ISSN 1662-4009 (online)

ESPE Yearbook of Paediatric Endocrinology (2020) 17 8.5 | DOI: 10.1530/ey.17.8.5


To read the full abstract: J Clin Endocrinol Metab. 2020; 105(3): dgz145. PMID: 31665349.

Prenatal treatment with glucocorticoids (GC) is used in several clinical indications. However, the long-term outcome on offspring metabolic, somatic and cognitive health has raised significant concern. In rodents, high glucocorticoid levels inhibit development of beta cells during fetal life and lead to insulin deficiency in adulthood. To investigate whether similar phenomena occur in humans, Jean-Pierre Riveline and colleagues compared the beta-cell function of adults exposed to glucocorticoids during the first part of fetal life with that of nonexposed subjects.

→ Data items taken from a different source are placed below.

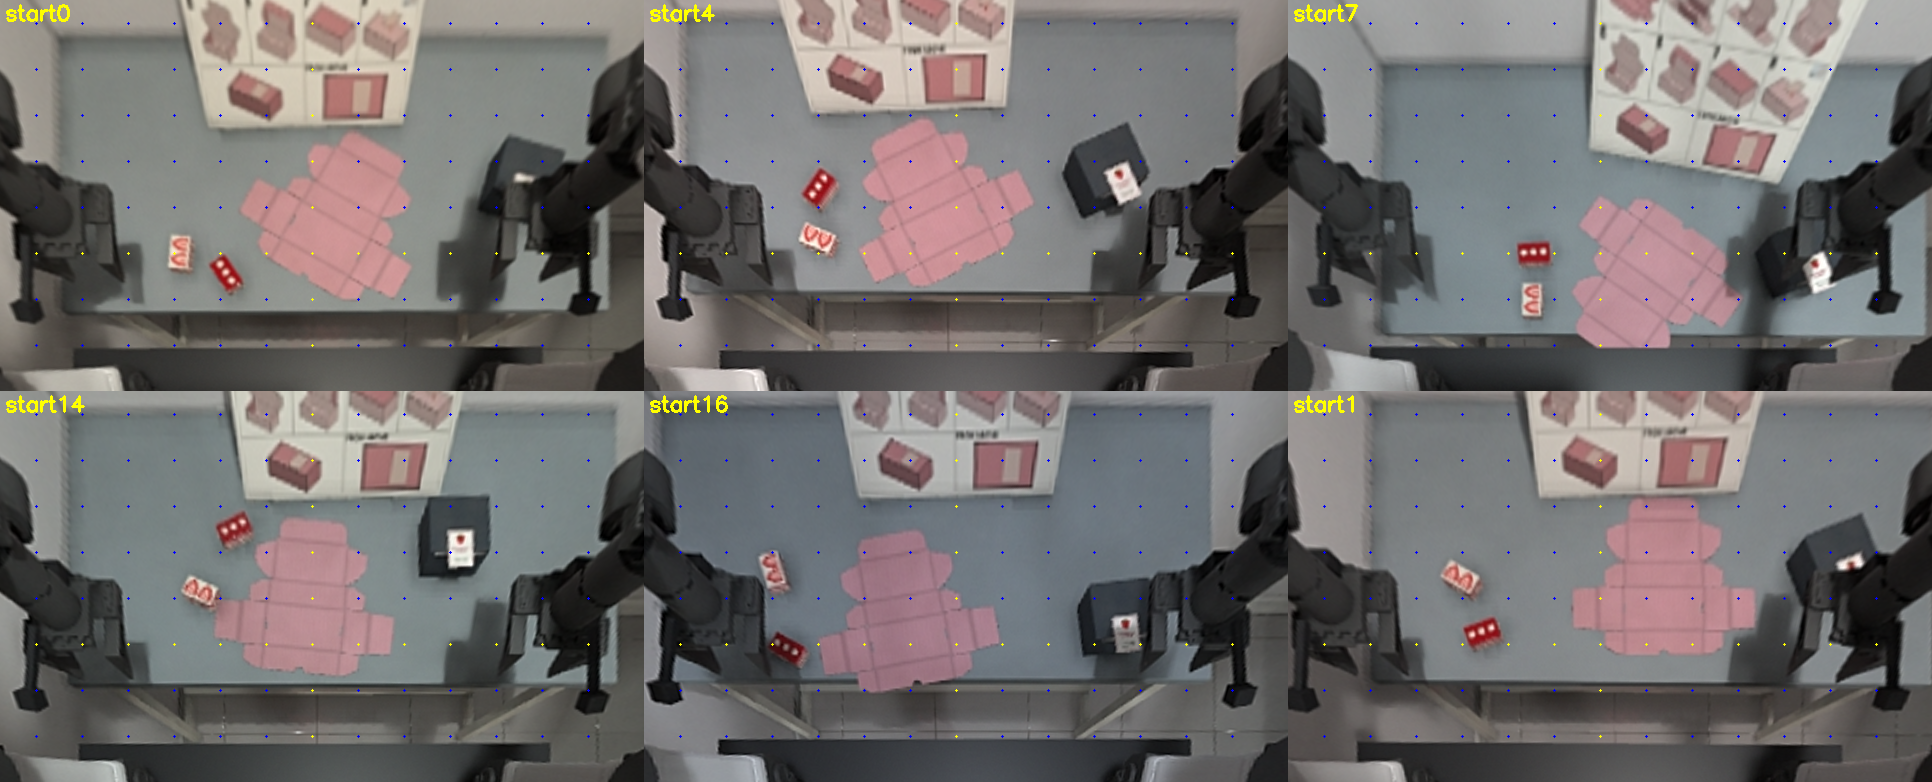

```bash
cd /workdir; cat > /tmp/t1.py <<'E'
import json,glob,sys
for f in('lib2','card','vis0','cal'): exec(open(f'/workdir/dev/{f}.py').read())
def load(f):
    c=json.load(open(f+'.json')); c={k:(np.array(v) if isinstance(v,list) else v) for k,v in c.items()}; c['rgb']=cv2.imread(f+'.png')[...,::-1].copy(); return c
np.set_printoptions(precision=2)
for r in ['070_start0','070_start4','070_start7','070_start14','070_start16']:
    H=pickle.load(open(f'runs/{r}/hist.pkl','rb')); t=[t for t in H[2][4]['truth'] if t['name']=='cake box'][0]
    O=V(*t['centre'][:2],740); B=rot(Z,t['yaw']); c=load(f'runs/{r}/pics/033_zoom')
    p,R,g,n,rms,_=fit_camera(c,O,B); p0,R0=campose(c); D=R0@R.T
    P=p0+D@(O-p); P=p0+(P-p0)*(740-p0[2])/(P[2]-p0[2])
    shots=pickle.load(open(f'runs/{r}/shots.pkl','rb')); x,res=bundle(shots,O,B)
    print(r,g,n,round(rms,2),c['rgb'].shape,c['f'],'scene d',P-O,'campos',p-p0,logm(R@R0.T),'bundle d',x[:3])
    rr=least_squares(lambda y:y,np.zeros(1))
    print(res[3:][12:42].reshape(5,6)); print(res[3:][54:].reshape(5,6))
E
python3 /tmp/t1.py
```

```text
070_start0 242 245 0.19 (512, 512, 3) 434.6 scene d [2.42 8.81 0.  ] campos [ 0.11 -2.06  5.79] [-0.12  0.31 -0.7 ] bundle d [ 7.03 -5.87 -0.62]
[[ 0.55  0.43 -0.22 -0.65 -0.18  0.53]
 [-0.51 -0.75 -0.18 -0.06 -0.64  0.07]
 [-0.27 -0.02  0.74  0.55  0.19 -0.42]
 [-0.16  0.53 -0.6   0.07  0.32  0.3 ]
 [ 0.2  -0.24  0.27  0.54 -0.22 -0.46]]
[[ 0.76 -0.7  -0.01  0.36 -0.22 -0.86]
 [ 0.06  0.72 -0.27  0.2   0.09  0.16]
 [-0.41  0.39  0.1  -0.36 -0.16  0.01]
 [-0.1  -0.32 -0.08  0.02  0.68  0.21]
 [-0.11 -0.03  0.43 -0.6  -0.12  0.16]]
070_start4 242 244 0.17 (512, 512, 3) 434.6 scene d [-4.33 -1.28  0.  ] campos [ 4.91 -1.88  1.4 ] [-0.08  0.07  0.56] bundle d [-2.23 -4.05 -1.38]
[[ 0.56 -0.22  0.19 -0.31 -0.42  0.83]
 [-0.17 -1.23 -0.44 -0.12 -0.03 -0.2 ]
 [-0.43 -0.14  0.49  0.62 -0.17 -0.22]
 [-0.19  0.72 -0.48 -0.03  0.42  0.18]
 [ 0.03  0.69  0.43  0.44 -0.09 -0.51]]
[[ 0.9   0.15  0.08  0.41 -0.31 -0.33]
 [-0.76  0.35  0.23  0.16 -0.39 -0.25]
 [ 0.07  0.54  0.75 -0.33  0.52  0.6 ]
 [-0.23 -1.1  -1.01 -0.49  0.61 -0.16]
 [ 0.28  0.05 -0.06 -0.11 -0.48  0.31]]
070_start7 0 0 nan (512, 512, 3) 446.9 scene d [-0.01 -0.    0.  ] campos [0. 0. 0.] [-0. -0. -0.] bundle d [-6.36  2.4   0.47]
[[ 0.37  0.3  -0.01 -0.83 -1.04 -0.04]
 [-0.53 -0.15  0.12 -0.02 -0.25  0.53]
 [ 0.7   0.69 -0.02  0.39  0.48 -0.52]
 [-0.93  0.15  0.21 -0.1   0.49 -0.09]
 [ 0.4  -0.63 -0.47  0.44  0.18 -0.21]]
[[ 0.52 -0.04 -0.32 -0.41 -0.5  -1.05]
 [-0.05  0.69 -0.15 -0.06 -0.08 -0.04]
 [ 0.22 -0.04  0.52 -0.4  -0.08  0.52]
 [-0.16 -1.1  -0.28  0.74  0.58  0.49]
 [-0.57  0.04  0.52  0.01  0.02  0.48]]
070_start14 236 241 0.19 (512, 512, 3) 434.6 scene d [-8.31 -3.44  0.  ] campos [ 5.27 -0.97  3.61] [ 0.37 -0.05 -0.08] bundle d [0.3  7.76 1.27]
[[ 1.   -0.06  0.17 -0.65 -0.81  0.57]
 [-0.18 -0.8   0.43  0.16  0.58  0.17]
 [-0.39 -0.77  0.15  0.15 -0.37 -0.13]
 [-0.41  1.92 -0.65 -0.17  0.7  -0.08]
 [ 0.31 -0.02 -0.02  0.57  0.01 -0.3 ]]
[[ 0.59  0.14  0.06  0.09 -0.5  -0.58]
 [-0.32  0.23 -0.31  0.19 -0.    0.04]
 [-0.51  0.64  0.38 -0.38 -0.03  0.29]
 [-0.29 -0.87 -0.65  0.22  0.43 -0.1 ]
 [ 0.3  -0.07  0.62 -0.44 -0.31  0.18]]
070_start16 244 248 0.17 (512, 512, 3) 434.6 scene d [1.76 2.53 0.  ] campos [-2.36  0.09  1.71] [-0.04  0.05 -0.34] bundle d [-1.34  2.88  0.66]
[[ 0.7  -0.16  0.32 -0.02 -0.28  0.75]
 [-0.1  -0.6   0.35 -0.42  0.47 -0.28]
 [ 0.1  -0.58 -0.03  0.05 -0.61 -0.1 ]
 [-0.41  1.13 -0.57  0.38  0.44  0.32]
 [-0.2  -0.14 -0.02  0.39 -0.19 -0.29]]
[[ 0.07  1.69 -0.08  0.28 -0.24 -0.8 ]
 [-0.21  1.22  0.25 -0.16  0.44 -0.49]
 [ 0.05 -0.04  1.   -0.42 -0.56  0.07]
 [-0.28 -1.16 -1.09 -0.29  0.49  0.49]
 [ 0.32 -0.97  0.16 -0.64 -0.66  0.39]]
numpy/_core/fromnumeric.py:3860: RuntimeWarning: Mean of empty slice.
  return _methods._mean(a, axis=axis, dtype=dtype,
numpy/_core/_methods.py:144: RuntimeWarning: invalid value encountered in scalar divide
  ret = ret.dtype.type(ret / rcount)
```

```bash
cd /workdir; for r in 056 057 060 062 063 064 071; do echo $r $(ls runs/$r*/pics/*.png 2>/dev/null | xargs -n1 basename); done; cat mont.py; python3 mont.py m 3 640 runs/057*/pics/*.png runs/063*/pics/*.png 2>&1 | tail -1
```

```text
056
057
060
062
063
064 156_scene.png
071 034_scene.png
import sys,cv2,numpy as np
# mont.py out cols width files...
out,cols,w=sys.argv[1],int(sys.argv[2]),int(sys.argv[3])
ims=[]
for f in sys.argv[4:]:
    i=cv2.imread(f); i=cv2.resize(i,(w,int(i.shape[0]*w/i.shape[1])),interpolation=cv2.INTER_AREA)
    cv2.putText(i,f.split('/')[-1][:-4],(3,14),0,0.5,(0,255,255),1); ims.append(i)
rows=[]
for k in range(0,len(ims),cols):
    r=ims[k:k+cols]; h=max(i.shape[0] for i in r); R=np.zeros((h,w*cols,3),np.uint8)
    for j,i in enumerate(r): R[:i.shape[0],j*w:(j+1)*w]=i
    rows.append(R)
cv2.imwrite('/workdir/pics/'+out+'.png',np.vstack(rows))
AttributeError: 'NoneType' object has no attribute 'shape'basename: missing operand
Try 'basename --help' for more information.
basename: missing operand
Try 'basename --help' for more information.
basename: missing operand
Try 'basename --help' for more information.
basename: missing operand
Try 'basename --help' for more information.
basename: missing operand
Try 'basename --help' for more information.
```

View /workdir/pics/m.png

The authors assessed beta cell function using the oral glucose tolerance test (OGTT) and the graded intravenous glucose and arginine tests in adults (n =16) treated with dexamethasone (DEX) during the first trimester of fetal life. They were compared to untreated healthy participants (n =16) with normal glucose tolerance, who were matched for age, sex, and body mass index. Subjects exposed to glucocorticoids were born to mothers who had been treated with DEX 1 – 1.5 mg/day from the sixth gestational week (GW) to prevent genital virilization in children at risk of 21-hydroxylase deficiency (1), but stopped DEX before the 18th GW following negative genotyping of the fetus. Insulin sensitivity was determined by the hyperinsulinemic-euglycemic-clamp.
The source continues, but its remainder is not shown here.